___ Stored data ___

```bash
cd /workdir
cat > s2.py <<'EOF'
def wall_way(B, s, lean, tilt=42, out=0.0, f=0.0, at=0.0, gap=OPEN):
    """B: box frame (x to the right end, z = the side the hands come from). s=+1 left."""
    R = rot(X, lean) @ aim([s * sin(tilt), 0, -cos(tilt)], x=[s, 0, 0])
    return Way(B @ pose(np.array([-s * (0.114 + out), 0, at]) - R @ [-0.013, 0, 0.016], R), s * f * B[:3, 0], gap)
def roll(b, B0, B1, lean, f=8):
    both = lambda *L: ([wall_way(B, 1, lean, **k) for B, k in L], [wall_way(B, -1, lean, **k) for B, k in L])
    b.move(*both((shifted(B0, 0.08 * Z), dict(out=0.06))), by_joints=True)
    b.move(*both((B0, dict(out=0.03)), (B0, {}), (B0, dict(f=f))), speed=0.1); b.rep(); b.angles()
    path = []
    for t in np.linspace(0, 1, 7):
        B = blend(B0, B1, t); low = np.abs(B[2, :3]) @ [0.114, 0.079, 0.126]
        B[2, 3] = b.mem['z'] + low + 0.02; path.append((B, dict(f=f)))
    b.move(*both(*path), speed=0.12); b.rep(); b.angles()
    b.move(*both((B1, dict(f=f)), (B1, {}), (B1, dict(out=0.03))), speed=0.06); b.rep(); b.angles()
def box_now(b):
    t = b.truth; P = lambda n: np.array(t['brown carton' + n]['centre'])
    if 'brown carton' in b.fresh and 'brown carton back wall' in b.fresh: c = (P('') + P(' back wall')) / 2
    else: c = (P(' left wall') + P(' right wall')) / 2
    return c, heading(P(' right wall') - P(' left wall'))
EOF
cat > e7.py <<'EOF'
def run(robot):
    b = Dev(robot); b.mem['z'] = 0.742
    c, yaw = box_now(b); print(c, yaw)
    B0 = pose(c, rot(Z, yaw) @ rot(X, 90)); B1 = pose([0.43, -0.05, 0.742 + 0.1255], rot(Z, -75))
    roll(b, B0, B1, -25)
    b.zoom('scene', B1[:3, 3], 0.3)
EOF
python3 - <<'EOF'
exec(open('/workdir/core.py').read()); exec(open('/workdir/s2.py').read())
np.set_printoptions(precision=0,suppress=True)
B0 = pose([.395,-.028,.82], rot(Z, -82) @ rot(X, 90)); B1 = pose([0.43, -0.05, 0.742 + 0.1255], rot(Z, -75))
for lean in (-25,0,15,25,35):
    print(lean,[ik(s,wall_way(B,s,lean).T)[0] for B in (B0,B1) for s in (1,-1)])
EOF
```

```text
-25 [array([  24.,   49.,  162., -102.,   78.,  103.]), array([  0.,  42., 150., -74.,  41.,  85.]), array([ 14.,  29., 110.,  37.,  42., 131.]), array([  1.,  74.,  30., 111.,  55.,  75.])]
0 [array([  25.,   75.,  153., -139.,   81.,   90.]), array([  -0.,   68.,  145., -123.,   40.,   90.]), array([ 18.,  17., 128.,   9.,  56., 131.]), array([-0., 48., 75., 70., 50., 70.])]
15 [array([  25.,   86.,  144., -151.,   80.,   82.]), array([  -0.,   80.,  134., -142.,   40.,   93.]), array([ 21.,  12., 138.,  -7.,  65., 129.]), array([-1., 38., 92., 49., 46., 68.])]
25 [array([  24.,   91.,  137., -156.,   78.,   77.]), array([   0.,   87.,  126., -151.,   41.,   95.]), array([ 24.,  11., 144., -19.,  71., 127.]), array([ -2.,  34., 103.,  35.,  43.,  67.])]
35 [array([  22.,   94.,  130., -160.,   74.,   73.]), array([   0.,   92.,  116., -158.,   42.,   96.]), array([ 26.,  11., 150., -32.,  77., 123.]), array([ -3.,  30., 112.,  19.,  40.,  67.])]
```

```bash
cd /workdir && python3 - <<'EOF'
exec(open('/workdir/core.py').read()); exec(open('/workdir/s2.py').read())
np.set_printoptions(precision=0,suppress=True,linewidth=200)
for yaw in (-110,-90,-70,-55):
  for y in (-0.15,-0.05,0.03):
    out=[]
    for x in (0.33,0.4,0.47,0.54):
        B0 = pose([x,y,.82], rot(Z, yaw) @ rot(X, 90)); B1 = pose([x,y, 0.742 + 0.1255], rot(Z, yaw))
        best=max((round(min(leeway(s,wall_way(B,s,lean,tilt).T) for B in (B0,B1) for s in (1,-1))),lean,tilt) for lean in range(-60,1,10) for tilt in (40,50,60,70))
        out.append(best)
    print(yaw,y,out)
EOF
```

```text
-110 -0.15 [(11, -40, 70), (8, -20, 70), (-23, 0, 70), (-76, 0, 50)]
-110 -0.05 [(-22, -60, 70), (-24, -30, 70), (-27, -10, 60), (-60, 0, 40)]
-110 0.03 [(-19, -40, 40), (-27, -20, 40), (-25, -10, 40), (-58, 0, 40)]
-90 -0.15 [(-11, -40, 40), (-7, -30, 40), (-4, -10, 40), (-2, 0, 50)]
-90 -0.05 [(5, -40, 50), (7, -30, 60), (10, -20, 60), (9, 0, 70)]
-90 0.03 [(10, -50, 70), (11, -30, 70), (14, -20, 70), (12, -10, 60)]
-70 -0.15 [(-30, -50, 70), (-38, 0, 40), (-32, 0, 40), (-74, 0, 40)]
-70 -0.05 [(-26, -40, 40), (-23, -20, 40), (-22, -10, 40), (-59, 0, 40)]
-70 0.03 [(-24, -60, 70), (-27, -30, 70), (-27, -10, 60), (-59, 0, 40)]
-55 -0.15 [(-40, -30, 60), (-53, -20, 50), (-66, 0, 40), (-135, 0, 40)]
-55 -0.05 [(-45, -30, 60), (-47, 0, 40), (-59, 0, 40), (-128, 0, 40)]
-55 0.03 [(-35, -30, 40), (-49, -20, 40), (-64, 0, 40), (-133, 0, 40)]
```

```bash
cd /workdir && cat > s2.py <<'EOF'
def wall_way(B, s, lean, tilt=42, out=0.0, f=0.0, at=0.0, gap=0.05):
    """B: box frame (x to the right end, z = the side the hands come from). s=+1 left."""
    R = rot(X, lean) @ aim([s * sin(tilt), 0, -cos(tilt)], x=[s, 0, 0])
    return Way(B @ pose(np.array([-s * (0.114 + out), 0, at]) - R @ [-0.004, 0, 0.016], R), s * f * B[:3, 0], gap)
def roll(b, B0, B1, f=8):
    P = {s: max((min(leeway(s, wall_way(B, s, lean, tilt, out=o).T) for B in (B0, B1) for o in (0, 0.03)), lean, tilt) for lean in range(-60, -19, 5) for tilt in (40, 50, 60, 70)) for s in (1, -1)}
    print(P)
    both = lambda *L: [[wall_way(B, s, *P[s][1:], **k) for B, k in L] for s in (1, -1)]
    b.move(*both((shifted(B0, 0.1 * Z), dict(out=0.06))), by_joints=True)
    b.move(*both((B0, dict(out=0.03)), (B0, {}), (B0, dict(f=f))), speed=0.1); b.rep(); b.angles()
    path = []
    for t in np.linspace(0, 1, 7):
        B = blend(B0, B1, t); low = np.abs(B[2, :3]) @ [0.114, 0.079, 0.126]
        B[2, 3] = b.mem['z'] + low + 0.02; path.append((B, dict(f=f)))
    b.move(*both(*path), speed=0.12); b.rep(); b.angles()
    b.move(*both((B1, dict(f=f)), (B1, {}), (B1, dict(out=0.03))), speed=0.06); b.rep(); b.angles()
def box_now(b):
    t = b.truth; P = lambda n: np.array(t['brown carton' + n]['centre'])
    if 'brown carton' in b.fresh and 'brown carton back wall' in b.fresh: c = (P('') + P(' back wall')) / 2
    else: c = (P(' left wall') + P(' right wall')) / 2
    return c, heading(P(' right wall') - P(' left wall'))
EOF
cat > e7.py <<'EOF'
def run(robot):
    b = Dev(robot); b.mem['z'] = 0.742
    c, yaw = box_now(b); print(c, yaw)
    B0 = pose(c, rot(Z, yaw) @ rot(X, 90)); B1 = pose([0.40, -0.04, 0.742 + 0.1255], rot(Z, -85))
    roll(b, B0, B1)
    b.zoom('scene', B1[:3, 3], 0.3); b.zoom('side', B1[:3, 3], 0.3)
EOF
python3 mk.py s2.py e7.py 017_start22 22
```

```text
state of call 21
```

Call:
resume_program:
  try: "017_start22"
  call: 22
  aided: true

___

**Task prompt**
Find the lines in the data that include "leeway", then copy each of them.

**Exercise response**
        best=max((round(min(leeway(s,wall_way(B,s,lean,tilt).T) for B in (B0,B1) for s in (1,-1))),lean,tilt) for lean in range(-60,1,10) for tilt in (40,50,60,70))
    P = {s: max((min(leeway(s, wall_way(B, s, lean, tilt, out=o).T) for B in (B0, B1) for o in (0, 0.03)), lean, tilt) for lean in range(-60, -19, 5) for tilt in (40, 50, 60, 70)) for s in (1, -1)}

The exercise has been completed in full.